— Но у Коринны не было рабов!
— Были — девочка с мышиной мордочкой. Она записана как её собственность. Её зовут Псека — «Крошка», очень подходящее имя. Отправляйся к Клелии и купи её для меня.
— Что?! — грек в недоумении вытаращил глаза.
— Ты не ослышался. Дашь ей пятьдесят ассов, не больше, это её цена. А не захочет продать, намекни, что у её любимого Энния могут случиться большие неприятности, если его арестуют как свидетеля или подозреваемого в убийстве. Короче, подёргай за самые тонкие сердечные струны или же обмани — сам реши, что лучше, но купи девочку.
— Хорошо, мой господин, уже иду, — печально вздохнул Кастор, но, направляясь к выходу проворчал: — Даже десяти омовений в термах не хватит, чтобы избавиться от этого гадкого запаха! — Произнёс тихо, но достаточно громко, чтобы хозяин услышал его.
— Да, Кастор, — окликнул Аврелий. — Не оставайся на ночь у той служанки. Сегодня ты мне можешь понадобиться. И как можно скорее приведи сюда девочку.
Кастор ушёл, недовольно ворча: «Обращается со мной как с рабом!»
Парис, встретивший секретаря на пороге, проводил его косым, недовольным взглядом. Ясно, что у Аврелия и сегодня утром не найдётся времени для счетов, ведь ему нужно подготовиться к званому ужину у Сервилия, и он должен выглядеть блистательно.
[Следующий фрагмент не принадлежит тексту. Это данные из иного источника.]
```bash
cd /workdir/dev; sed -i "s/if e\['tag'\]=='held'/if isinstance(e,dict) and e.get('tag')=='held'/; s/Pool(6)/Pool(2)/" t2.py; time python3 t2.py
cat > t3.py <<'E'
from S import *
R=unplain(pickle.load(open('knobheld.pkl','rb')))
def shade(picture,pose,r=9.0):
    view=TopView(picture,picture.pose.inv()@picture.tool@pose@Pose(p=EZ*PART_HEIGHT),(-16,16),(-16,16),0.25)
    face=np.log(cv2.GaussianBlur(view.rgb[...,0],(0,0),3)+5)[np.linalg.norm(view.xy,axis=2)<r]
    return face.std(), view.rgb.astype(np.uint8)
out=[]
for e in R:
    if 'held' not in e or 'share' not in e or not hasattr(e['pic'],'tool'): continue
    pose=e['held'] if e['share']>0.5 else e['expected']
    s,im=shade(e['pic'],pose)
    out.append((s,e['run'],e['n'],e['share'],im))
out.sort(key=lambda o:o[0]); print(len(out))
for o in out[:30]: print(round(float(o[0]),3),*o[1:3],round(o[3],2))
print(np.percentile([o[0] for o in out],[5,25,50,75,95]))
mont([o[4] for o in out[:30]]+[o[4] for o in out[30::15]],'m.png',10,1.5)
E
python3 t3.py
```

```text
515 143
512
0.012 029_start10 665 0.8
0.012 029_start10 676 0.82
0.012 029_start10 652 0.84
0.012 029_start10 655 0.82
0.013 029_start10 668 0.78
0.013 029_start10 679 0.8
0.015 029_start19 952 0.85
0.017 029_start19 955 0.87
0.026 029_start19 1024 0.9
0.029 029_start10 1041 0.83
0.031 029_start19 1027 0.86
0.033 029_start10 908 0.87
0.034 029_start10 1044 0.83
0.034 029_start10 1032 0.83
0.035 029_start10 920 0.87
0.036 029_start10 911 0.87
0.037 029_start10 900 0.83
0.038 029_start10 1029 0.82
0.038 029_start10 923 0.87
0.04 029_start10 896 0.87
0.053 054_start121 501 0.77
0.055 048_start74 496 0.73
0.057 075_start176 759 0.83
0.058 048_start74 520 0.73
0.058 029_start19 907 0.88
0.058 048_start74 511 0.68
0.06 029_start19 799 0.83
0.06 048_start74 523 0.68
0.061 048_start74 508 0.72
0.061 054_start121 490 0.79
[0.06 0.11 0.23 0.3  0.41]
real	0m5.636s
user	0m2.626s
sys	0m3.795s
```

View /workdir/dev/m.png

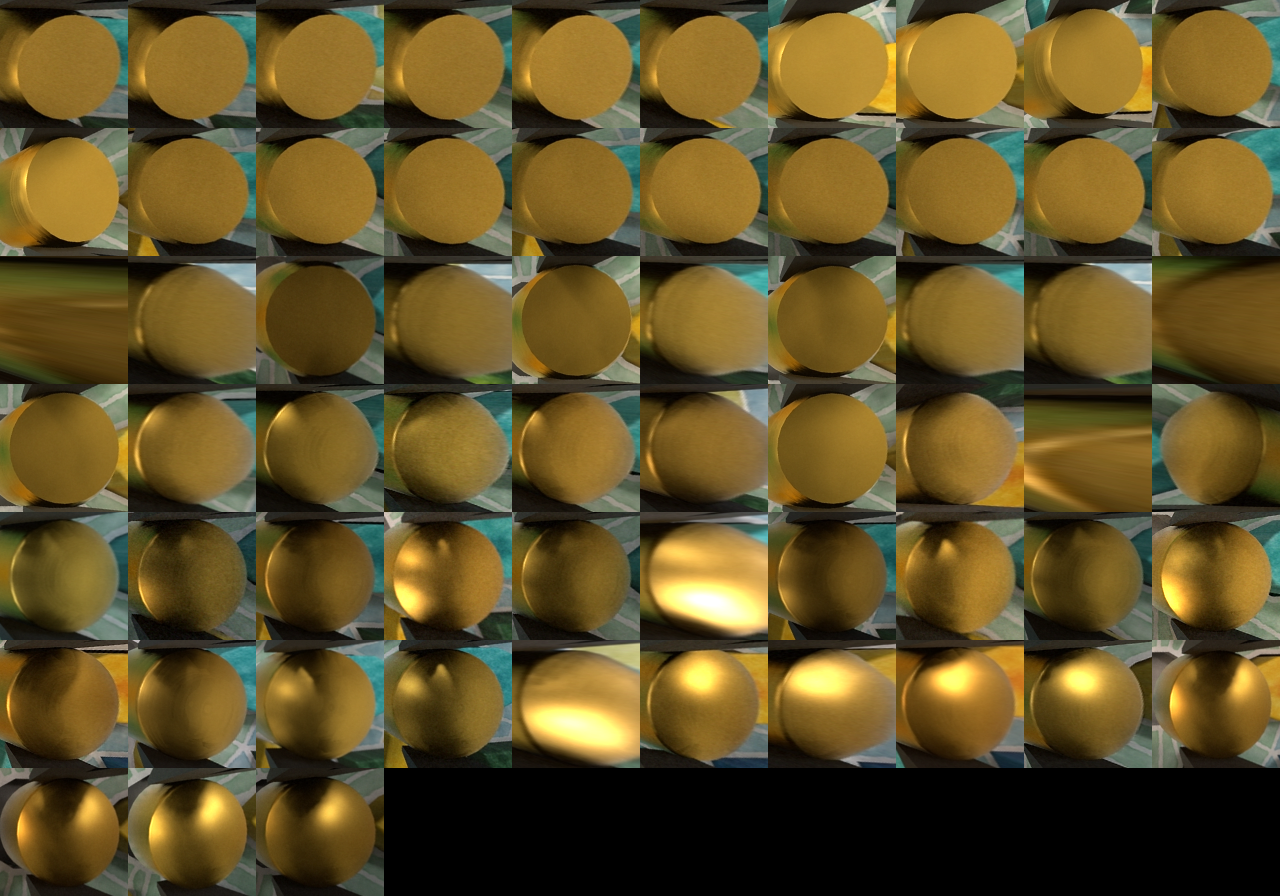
Поэтому вместо того, чтобы выслушивать управляющего, сенатор позволил себе длительное омовение, не стал мучить себя слишком сильным массажем Самсона, а доверился нежным рукам Нефер, очаровательной египетской рабыни, которую купил недавно за целых десять тысяч сестерциев.
Быстрые прикосновения её пальцев по всему телу убедили его, что он правильно потратил свои деньги. Не говоря уже об удивительной ловкости, одна лишь красота загадочных чёрных глаз этой дочери Нила стоила тех денег. Патриций расслабился, наслаждаясь каждым мгновением.
Потом он отдал себя в руки брадобрея, опрятного пожилого финикийца, который побрил его, используя какую-то смоляную кашицу собственного изобретения. Причёсаны брови, приведены в порядок ногти, волосы удалены даже из ноздрей, значит, настало время наконец выбрать подходящий наряд.
Молодой патриций тщательно следил за собой, желая всегда выглядеть как можно более изысканно, избегая в то же время комичной изнеженности, свойственной некоторым его знакомым.
Когда он решил в конце концов, что выглядит неотразимо, то вызвал паланкин, и могучие нубийцы быстрым шагом понесли его к дому Сервилия.
В богатом доме друга Аврелия его ожидал не обычный приём в узком кругу, а большой и пышный званый ужин.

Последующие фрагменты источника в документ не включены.